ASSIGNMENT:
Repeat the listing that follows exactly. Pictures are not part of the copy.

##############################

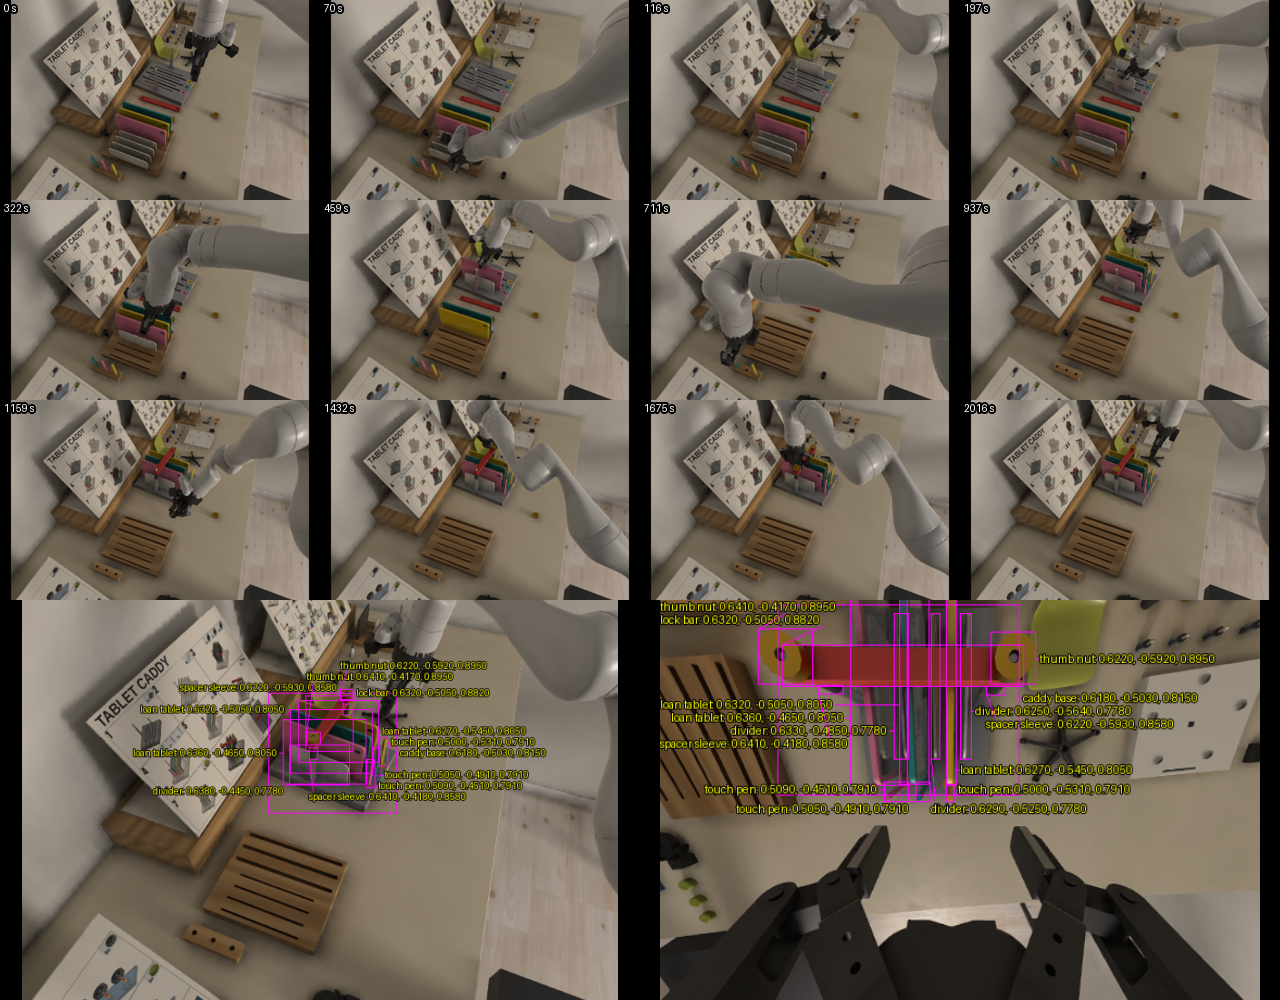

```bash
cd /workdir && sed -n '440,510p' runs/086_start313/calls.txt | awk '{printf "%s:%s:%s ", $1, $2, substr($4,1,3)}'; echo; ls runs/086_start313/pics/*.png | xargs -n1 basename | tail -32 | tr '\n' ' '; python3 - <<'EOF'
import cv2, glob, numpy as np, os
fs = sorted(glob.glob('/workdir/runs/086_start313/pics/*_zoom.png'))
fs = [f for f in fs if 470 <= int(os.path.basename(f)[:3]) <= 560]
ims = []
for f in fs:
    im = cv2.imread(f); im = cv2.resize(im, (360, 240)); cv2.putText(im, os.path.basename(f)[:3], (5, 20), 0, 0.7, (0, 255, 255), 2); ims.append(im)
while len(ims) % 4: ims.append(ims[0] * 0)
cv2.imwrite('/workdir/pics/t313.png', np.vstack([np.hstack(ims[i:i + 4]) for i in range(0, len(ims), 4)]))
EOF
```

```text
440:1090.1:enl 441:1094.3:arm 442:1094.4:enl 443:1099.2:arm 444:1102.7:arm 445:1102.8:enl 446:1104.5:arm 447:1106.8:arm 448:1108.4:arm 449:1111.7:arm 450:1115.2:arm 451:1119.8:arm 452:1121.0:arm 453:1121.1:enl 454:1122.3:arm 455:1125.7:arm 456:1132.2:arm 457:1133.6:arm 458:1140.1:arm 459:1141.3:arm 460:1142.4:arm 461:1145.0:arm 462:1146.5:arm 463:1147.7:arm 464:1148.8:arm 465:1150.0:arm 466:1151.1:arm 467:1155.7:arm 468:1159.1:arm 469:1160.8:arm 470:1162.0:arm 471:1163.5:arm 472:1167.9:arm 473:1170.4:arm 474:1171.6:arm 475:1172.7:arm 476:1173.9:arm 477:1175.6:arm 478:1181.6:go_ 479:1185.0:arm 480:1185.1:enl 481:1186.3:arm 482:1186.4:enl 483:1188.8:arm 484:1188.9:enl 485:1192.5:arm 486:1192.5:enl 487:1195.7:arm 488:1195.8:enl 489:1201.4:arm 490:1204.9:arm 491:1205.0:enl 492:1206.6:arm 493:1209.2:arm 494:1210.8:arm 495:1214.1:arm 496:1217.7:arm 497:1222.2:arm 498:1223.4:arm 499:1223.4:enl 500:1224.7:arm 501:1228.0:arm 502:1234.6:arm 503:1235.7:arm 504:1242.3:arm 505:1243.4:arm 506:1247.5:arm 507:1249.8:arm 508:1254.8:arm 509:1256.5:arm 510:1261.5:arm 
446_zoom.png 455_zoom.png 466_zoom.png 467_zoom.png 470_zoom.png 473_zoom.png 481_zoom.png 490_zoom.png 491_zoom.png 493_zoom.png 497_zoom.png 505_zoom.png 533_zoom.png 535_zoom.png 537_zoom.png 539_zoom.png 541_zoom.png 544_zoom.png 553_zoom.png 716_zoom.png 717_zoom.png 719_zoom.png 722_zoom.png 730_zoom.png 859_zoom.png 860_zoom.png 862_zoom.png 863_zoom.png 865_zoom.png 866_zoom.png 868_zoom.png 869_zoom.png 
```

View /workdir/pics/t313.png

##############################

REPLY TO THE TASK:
```bash
cd /workdir && sed -n '440,510p' runs/086_start313/calls.txt | awk '{printf "%s:%s:%s ", $1, $2, substr($4,1,3)}'; echo; ls runs/086_start313/pics/*.png | xargs -n1 basename | tail -32 | tr '\n' ' '; python3 - <<'EOF'
import cv2, glob, numpy as np, os
fs = sorted(glob.glob('/workdir/runs/086_start313/pics/*_zoom.png'))
fs = [f for f in fs if 470 <= int(os.path.basename(f)[:3]) <= 560]
ims = []
for f in fs:
    im = cv2.imread(f); im = cv2.resize(im, (360, 240)); cv2.putText(im, os.path.basename(f)[:3], (5, 20), 0, 0.7, (0, 255, 255), 2); ims.append(im)
while len(ims) % 4: ims.append(ims[0] * 0)
cv2.imwrite('/workdir/pics/t313.png', np.vstack([np.hstack(ims[i:i + 4]) for i in range(0, len(ims), 4)]))
EOF
```

```text
440:1090.1:enl 441:1094.3:arm 442:1094.4:enl 443:1099.2:arm 444:1102.7:arm 445:1102.8:enl 446:1104.5:arm 447:1106.8:arm 448:1108.4:arm 449:1111.7:arm 450:1115.2:arm 451:1119.8:arm 452:1121.0:arm 453:1121.1:enl 454:1122.3:arm 455:1125.7:arm 456:1132.2:arm 457:1133.6:arm 458:1140.1:arm 459:1141.3:arm 460:1142.4:arm 461:1145.0:arm 462:1146.5:arm 463:1147.7:arm 464:1148.8:arm 465:1150.0:arm 466:1151.1:arm 467:1155.7:arm 468:1159.1:arm 469:1160.8:arm 470:1162.0:arm 471:1163.5:arm 472:1167.9:arm 473:1170.4:arm 474:1171.6:arm 475:1172.7:arm 476:1173.9:arm 477:1175.6:arm 478:1181.6:go_ 479:1185.0:arm 480:1185.1:enl 481:1186.3:arm 482:1186.4:enl 483:1188.8:arm 484:1188.9:enl 485:1192.5:arm 486:1192.5:enl 487:1195.7:arm 488:1195.8:enl 489:1201.4:arm 490:1204.9:arm 491:1205.0:enl 492:1206.6:arm 493:1209.2:arm 494:1210.8:arm 495:1214.1:arm 496:1217.7:arm 497:1222.2:arm 498:1223.4:arm 499:1223.4:enl 500:1224.7:arm 501:1228.0:arm 502:1234.6:arm 503:1235.7:arm 504:1242.3:arm 505:1243.4:arm 506:1247.5:arm 507:1249.8:arm 508:1254.8:arm 509:1256.5:arm 510:1261.5:arm 
446_zoom.png 455_zoom.png 466_zoom.png 467_zoom.png 470_zoom.png 473_zoom.png 481_zoom.png 490_zoom.png 491_zoom.png 493_zoom.png 497_zoom.png 505_zoom.png 533_zoom.png 535_zoom.png 537_zoom.png 539_zoom.png 541_zoom.png 544_zoom.png 553_zoom.png 716_zoom.png 717_zoom.png 719_zoom.png 722_zoom.png 730_zoom.png 859_zoom.png 860_zoom.png 862_zoom.png 863_zoom.png 865_zoom.png 866_zoom.png 868_zoom.png 869_zoom.png 
```

View /workdir/pics/t313.png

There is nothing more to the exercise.